Is volunteering for you? Here’s why it could be

Steve Vear

There are many people who give their time as volunteer and millions who benefit from their selfless work.  You may yourself have benefit from the dedication of a volunteer.

 

But what motivates the volunteers themselves? What makes them dedicate their time and energy to such endeavours, and what rewards await those who heed the call to serve?

 

But what motivates people to volunteer? Often it begins with a personal story, and involves determination and resilience.

 

The starting point 

Having been born with cerebral palsy and hearing from my parents that doctors at the time believed that I wouldn’t be able to get a ‘normal’ job, go to a ‘normal’ school or indeed have a ‘normal’ life, I think there was an innate desire deep inside me, from a very early age, to buck the trend that life had seemingly already set for me.

 

My volunteering journey began while I was at secondary school. I discovered that the school library provided a safe haven for me in which I could avoid endless fights with bullies. Whilst I now appreciate this was the very start of my volunteering, it wasn’t until a new PE teacher entered the picture, that volunteering began to shape my life for the long term.

 

Tired of being unable to draft a meaningful report for my engagement in Physical Education, my teacher decided to teach me how to score a cricket match for our school team. Then my drama teacher asked me to join my local cricket club as the 2nd XI scorer. The result?  I spent every summer Saturday and every school holiday with a score book and coloured pens.
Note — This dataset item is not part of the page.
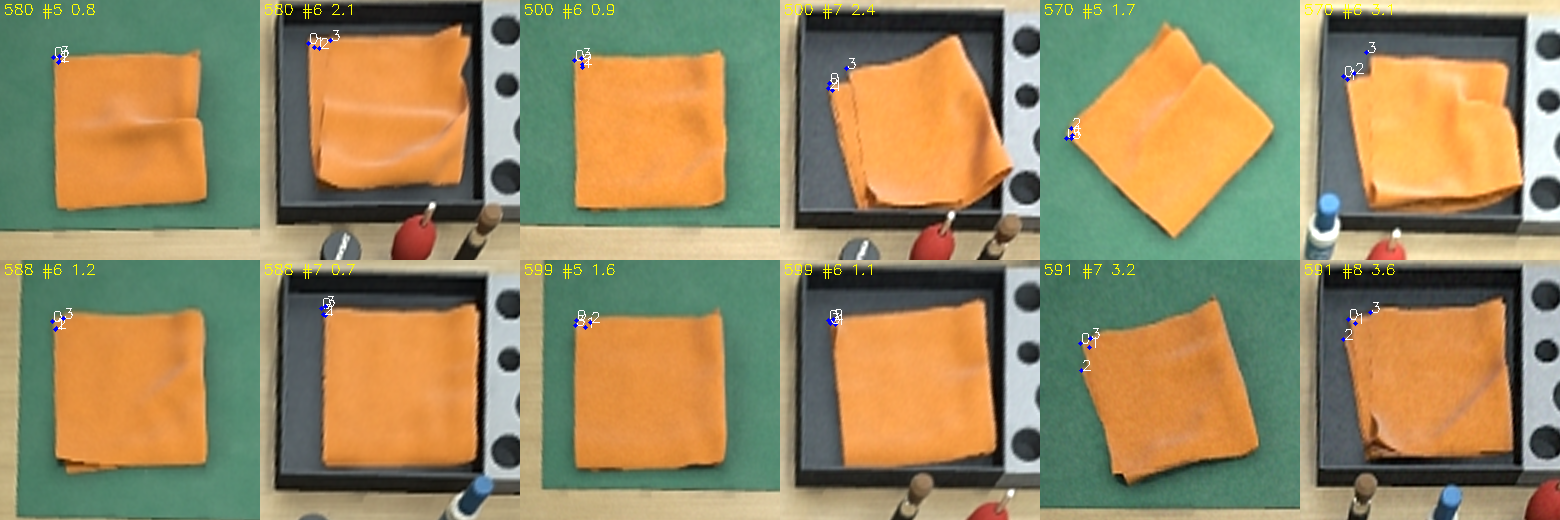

I felt valued and included in a world that I had never imagined possible.

 

Thirty years later I still score cricket matches on a Saturday and have recently celebrated twenty years of service, including six years as Chair, with the Southern Premier Cricket League, one of the over thirty England and Wales Cricket Board Premier Leagues in the country.

 

Involvement with cricket gave impetus to my ‘career’ as a volunteer.  Almost 20 years ago, I became a ‘listening’ volunteer at a local Samaritans branch, where I still take calls today. I have gained ‘professional’ training and listening skills which have made me a better leader in the workplace.

 

Having expressed my regret that I was never going to realise my childhood dream of becoming a police officer, a friend from cricket suggested I apply to join the bench as a Magistrate, a voluntary role that I have been fulfilling since 2010.

 

Whether it is that ongoing desire to push the boundaries of expectation, or because I have developed an inability to say ‘no’, I am not sure, but during my time as a magistrate I have also spent three years as Chairman of the local bench and as Secretary of my local branch of the Magistrates Association.

 

I became involved with the University of Winchester cricket team almost twenty years ago through running a local indoor cricket league. It involved scoring duties, fixture management and being a friend to many a lost fresher as they navigate the new chapter of their lives in further education. I also served for eight years on the Trustee Board of the Student Union. At the end of this service, with my ‘Honorary lifetime membership’ under my arm, I went looking for another charity to support so that I could keep my Board skills fresh, alongside my work as a school governor for a special needs school. I was immensely proud when invited to join the Board of the Hampshire and Isle of Wight Air Ambulance as a Trustee and non-executive director.

 

From cricket to a lifesaving organisation is quite a journey; volunteering has not only shaped my ambitions and accomplishments, but it has also forged my character and identity.

 

Why volunteer?

The benefits of volunteering for me are obvious: it has given me my life as I enjoy it today and has without question made me a better person.  We often volunteer not for any direct benefit to ourselves but to be of service to others. As a magistrate I serve the crown; as a Samaritan I serve my community; and as Program Quality Director at Toastmasters International I serve our 4,000 members in Southern Britain to help them become better public speakers and more effective leaders. When we introspect honestly with ourselves, the benefits we gain from volunteering are extensive.

 

We learn skills and gain confidence in a safe space in which to improve. Other than the motivation to want to do well for others, trying a new skill or taking on a senior position is separate from the occupational risk that exists when linked to our salary. The variety of things we can do as a volunteer is unlikely to be matched by any work role.

 

When we lead volunteers there might be a carrot, but there’s no stick, so motivating and leading teams of volunteers requires a distinct and special leadership style. In my volunteering life I have developed the communication skills to stand behind a podium and speak, to stand on a stage and deliver keynote speeches, to manage board discussions and even sit behind a microphone at my local community radio station.

 

And in 2019, I met the then Prince of Wales as he invested me as a Member of the Most Excellent Order of The British Empire (MBE) for voluntary service in Hampshire. What an extraordinary journey!

 

Of course, volunteering does not happen in isolation. For someone who once didn’t have any friends I can now and thank volunteering for the wonderful and rich friendships that help me get through my life and I know will be there for me as each new challenge emerges.

 

Volunteering is a force capable of transcending barriers, fostering personal growth, and enabling societal progress. In the act of giving, we invariably receive, which enriches our lives and the lives of those around us in profound and enduring ways. Please seek out volunteering opportunities or grab them when they arise. You and all those whose lives you touch will be glad you took action.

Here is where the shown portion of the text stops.